HyperSloth describes Dream as a “Walking Simulator,” a term that is not one that has been universally adopted among gamers (Stephen Beirne, “Two Minute Game Crit — Walking Simulatores and Phantom Rides”, Normally Rascal. 20 January 2015), but still implies a certain kind of recognizable game. A walking simulator is deliberately slow, and it refrains from typical “gamey” conventions like objectives and challenges. A walking simulator is an introspective character study, the minimalist art show to gaming’s big-budget Hollywood action pieces. The term is usually connected to games like Dear Esther or The Unfinished Swan. Far be it for me to decide for you what your opinions on walking simulators are, but Dream is one caught between the worlds of self-proclaimed “art games” and traditionally designed goal-oriented games.
In Dream, the player controls Howard, a listless twenty-something living in a big house that even he seems to know is way too nice for him. Howard’s days go by outside the player’s awareness, and every night he dizzily slides into bed where the player will guide him through the same bizarre series of dreams, solving puzzles, and collecting scraps from a dream diary, leading to gradually learning more about him. Howard is a sarcastic, neurotic sort of chap whose Britishisms have apparently rubbed off on me, and in between each major dream, the player will experience a brief nightmare version of a house and a conversation with his uncle Ed, a popular fantasy novelist.
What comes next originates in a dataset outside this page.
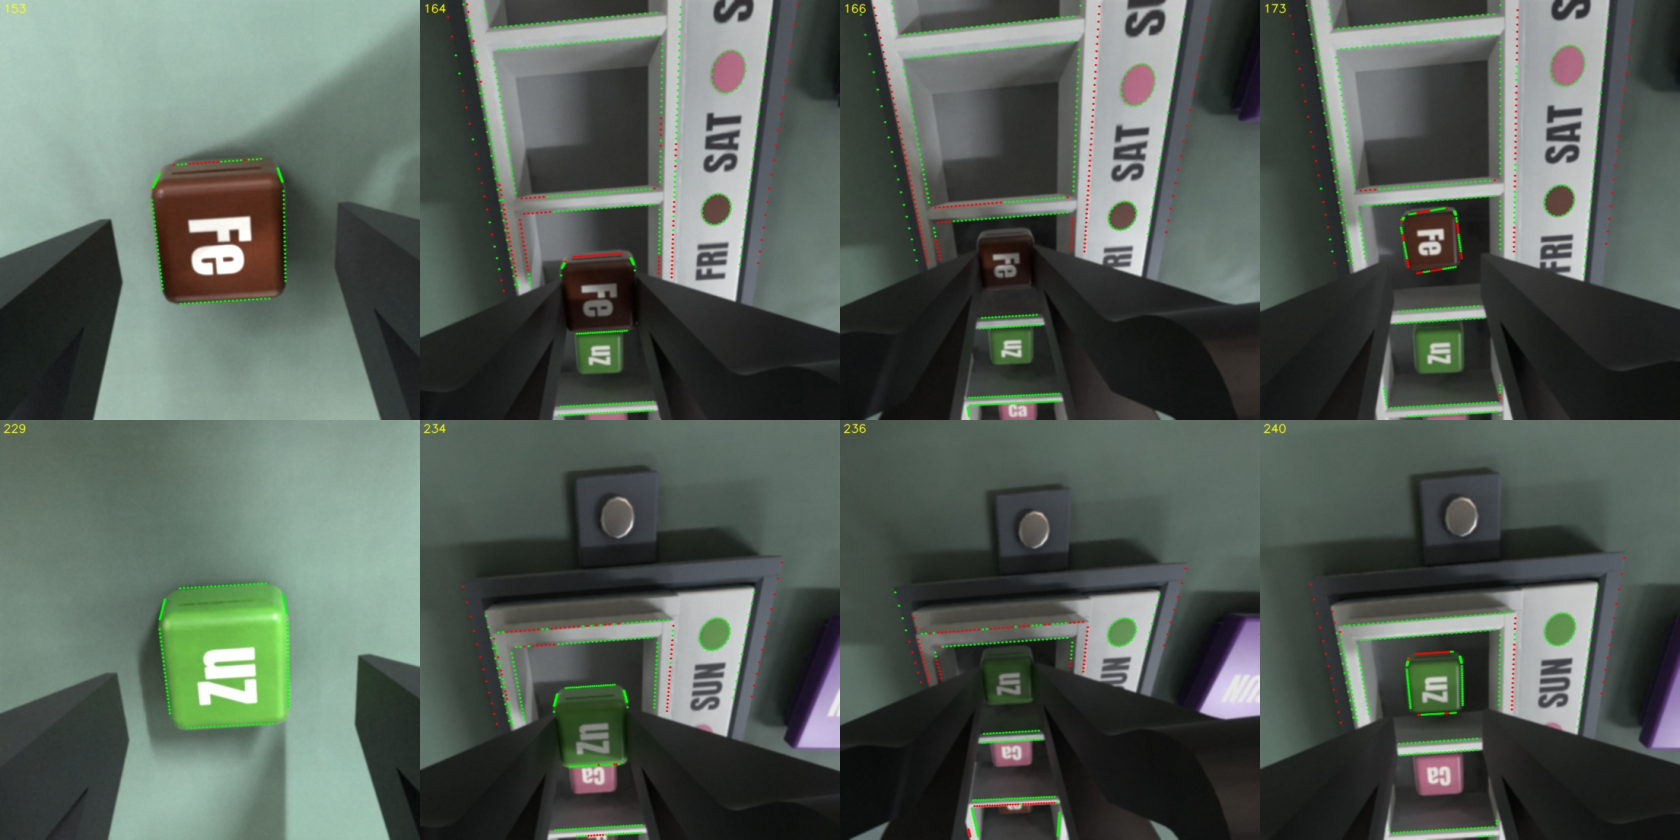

These conversations reveal to Howard what an observant player will already have found out. Wandering through Howard’s house at night is lonely and anxiety provoking. The home is well enough looked after, but it’s too big and dark for a young, good looking graduate. An unfinished room, a pristine kitchen with nothing but take-out and condiments in the fridge, and a bedroom with retro-gaming consoles and anime posters all tell more of a story than any of Howard’s own introspection.
A part of the appeal in Dream is that it’s obvious to everyone but Howard that he isn’t in a healthy place. Gradually he reveals through flashbacks with uncle Ed that he has a rotten relationship with his parents, that he’s extremely lucky to have such a sweet pad, that he feels guilty about being so lucky, and that he feels guilty about feeling guilty. His self-destructive thinking patterns are obvious from the outside, but not from the inside, Howard’s mental health is only visible through weird and uncomfortable dreams.
The dreaming, unfortunately, is where Dream hits a brick wall. Howard is a type, a pretty standard self-obsessed slacker who still hasn’t grown up because the world has handed him everything. Still, the character-study through the space of his home is a powerful conceit, as it is in Gone Home or the aforementioned Unfinished Swan. But the dreams don’t have the same personality as his home, nor is the surrealism particularly striking. None of the dreams are especially fantastical or otherworldly. Many aren’t even all that weird.
To properly abstract mental illness, some of the dreams take on horror tropes, which, okay, is appropriate, but lacks the subtlety of a crooked painting that Howard just has to straighten in waking life. Even the fact that Howard’s waking life is skipped each morning, that it’s so unimportant to him that the game skips right to the point in his day when he is about to sleep implies that his days are forgettable and droning. The normalcy of Howard’s mental illness is far more frightening and emblematic of mental illness than the part where his bathtub is filled with blood (Or is it?).
The puzzles also pose a potential deal breaker for Dream. They seem an attempt to compromise between kinds of mechanics typically associated with “art” games and those associated with “mainstream” games. Puzzles are usually a matter of collecting the thing, finding the password, and lining up the glowing orbs or other lock-and-key procedures found in many platform, horror, and exploration games. Some are engaging and clever, but most often, they are tedious. For example, early on in a maze in which Howard must walk by several dozen lights to turn them off while avoiding a doom cloud that will send him back to the start, he then must work his way through three more mazes, avoiding three more doom-clouds, and after solving one of these mazes Howard quips, “Who knew my subconscious could be so arbitrary?”
Therein lies the problem. The tasks that the player must guide Howard through are totally arbitrary and burdensome, even if the cheese at the end of the maze is occasionally worth it. I felt generous early on while solving these doom cloud mazes. Working through mental health often is a maze with relapse always threatening to send someone back to the start. But after several hours of similarly arbitrary and convoluted puzzles, this stops being worth the effort, particularly when each dream, while somehow indicative of Howard as a person, really doesn’t feel very dreamlike.
The soundtrack is excellent and the use of space, when done right, really meshes well with the story and characterization that Dream seems eager to present. But the process of learning more about Howard and his situation is pulled down by a mundane and overly complicated machine running his dream-life. When I first started Dream, I had high hopes for it and in spite of its shortcomings. I want it to succeed because the developers have good ideas that — with this learning experience — could certainly find better execution in the future. Ultimately, though, Dream does not quite grasp the stars it seems to reach for. Aesthetically it is too mundane, and mechanically it is too abstract. It is worth a look for those with an intellectual interest in walking simulators, but it’s the sort of game that leaves a player dreaming more about what could have been than remembering what is.